Wald, Zelt, Haus, Holz, Sammeln
In unserem freiheitlichen Rechtsstaat bestünde m. E. die Gefahr, das auf dem Foto gezeigte Objekt könnte als Zelt ausgelegt oder sogar für ein Gebäude gehalten werden :- )
Grundsätzlich darf Wald betreten werden (Bundeswaldgesetz). Die Landeswaldgesetze regeln u.a. die Entnahme von Dingen aus dem Wald. Meines Wissens ist die Entnahme geringer Mengen Schmuckreisigs, Holz', Früchte, Pilze und Kräuter für den persönlichen Bedarf ausdrücklich gestattet. Ob dies in allen Bundesländern so gilt, weiß ich aber nicht.
Die Eigentumsverhältnisse spielen dabei keine Rolle.
Das ist in sofern von Interesse, wenn Waldbesitzer mit Grundstücksbesitzersyndrom auf die Idee kommen, einen ihres Waldes verweisen zu wollen. Als botanisch Interessierter mit der Nase im Gekräut und einem Bestimmungsbuch in der Hand wohl Misstrauen erregend, eine Landmine vergraben zu wollen, habe ich das schon erlebt.

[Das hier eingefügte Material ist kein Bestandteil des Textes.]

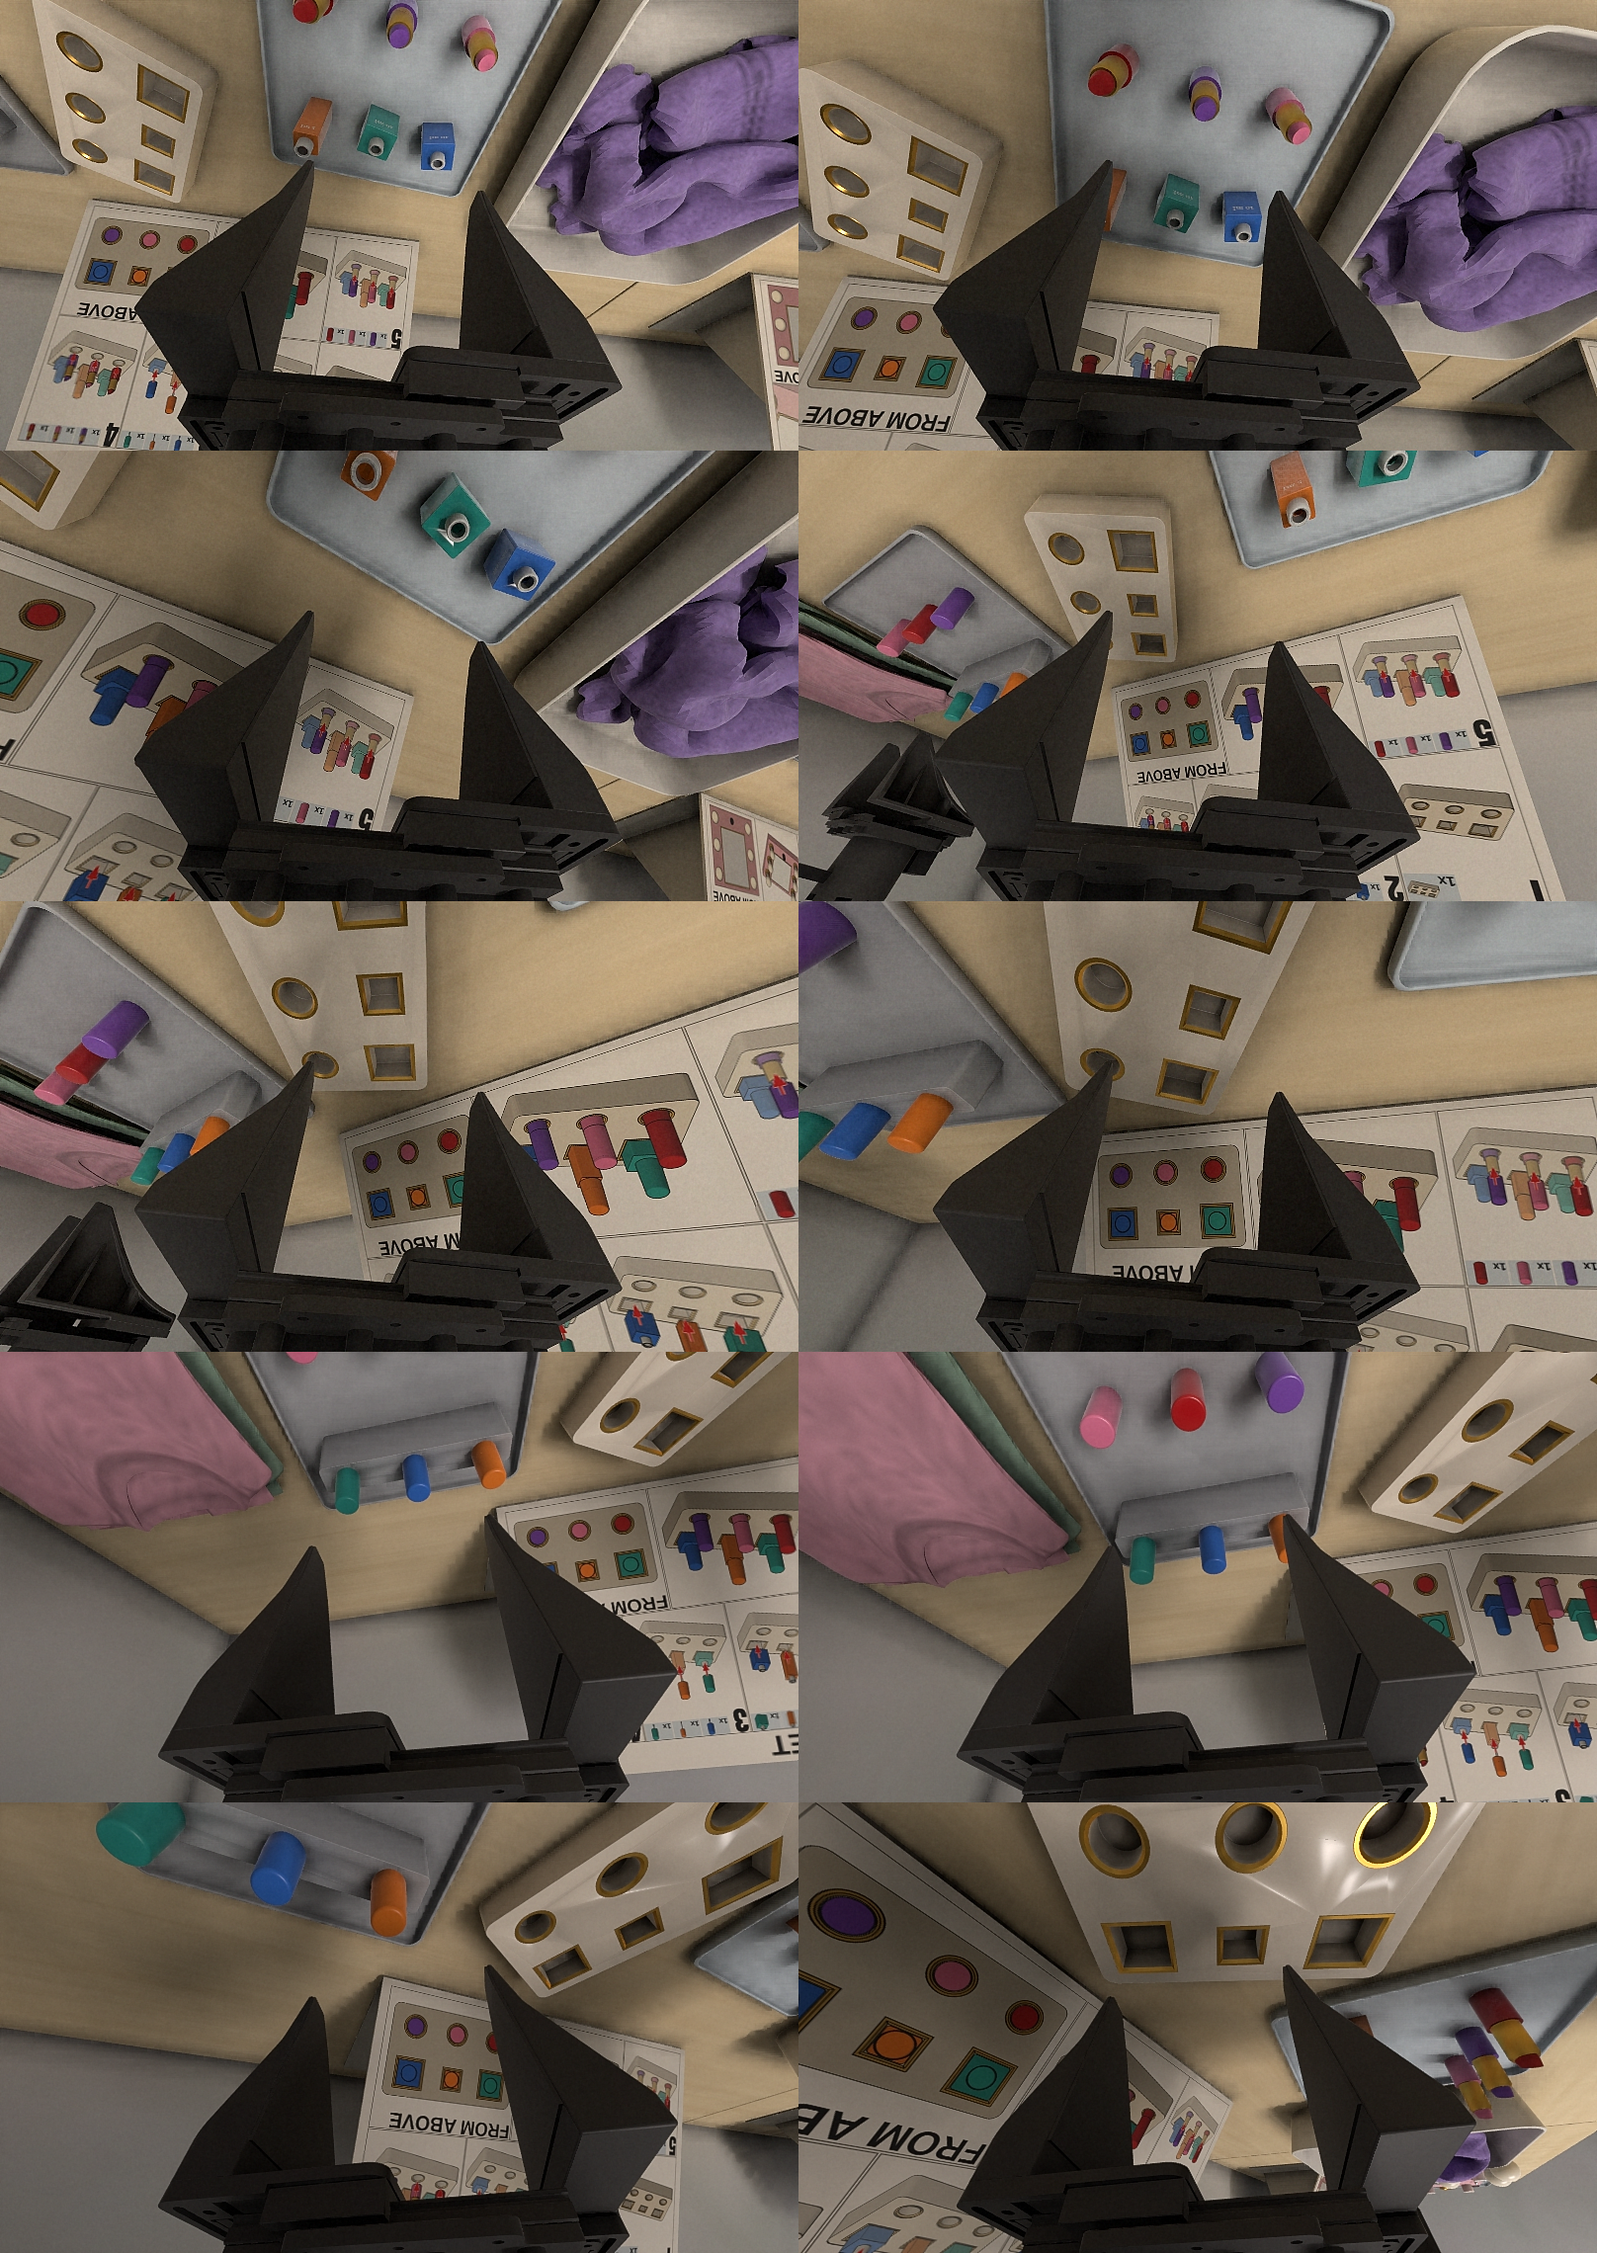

Vor vielen Jahren habe ich einmal einen Berg verrosteten Schrotts aus einem Wald zum Auto geschleift und für Trinkgeld verkauft. Wie das rechtlich aussieht, weiß ich nicht. Einerseits ist es Müll, andererseits gehört er dem Waldbesitzer, der wiederum andererseits einer Entsorgungspflicht aus den allgemeinen Schutzvorschriften unterliegen dürfte, von der ich ihn befreit habe und um die er sich, des Verrottungszustands gemäß, Jahrzehnte nicht gekümmert hat.
Denke nicht, dass man mich bestraft hätte. Es sollte unter dem Motto "Müll aufheben/sammeln im Wald, Umweltschutz" laufen, auch wenn ich knapp DM 20,- eingenommen habe. Da wären ja erst mal Kosten gegenzurechnen.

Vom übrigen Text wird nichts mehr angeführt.